Emerging pollutants in the Han River in Seoul, South Korea
Endocrine disrupting compounds (EDCs) and pharmaceuticals and personal care products (PPCPs) are groups of emerging contaminants that have drawn attention in the Han River. These chemicals include estrogenic, androgenic, thyroidal, antibiotics, analgesics, antiseptics substances which can potentially harm human and ecosystem health.
Fig 3. Mean concentrations of EDCs, PPCPs, and perfluoroalkyl substances (PFASs) in the Han River (Kim et al., 2014; Yoon et al., 2010). Water samples for EDCs and PPCPs were collected once in 2008 at H1 and H2, and four additional locations between the two (Yoon et al., 2010).
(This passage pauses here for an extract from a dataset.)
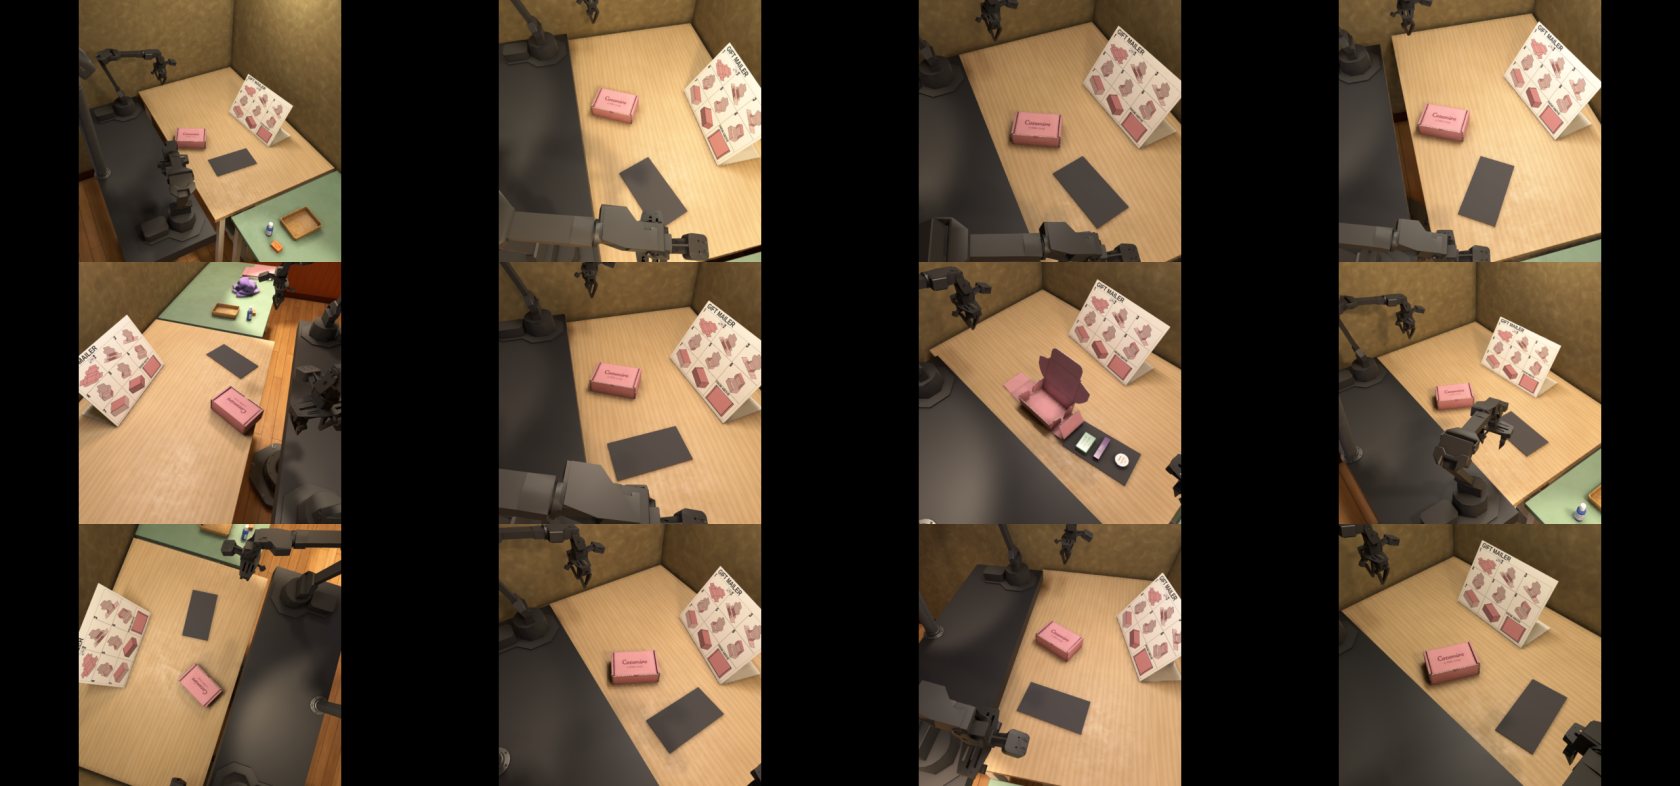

Water samples for PFASs were collected once in 2010 at H2 (Kim et al., 2014). PFASs were indicated with asterisk in the compound names.
A total of 41 pollutants were selected and their concentrations in river water was analysed for the Han River (Figure 3; Kim et al., 2014; Yoon et al., 2010). Their concentration in the river water ranged from 0 to 1,013 ng L-1 (Figure 3). Concentrations of iopromide (medical agent: X-ray contrast media) and tris(2-chloropropyl) phosphate (TCPP, fire retardant) were relatively higher than those of the other compounds, while concentrations of the other 25 compounds including perfluoroalkyl substances (PFASs) were under 10 ng L-1 (Fig 3).
The sources of the pollutants are likely to be from human activities in Seoul because the concentrations of them are higher in tributaries or WWTP effluents within Seoul, than in the Han River (Kwon et al., 2017; Yoon et al., 2010). The total concentration of ten PFASs, the newly emerging contaminant, was 11 ng L-1 in the Han River (Fig 3). Similar concentrations of PFASs (10–50 ng L-1) are also found in coastal regions of South Korea (Shi et al., 2021).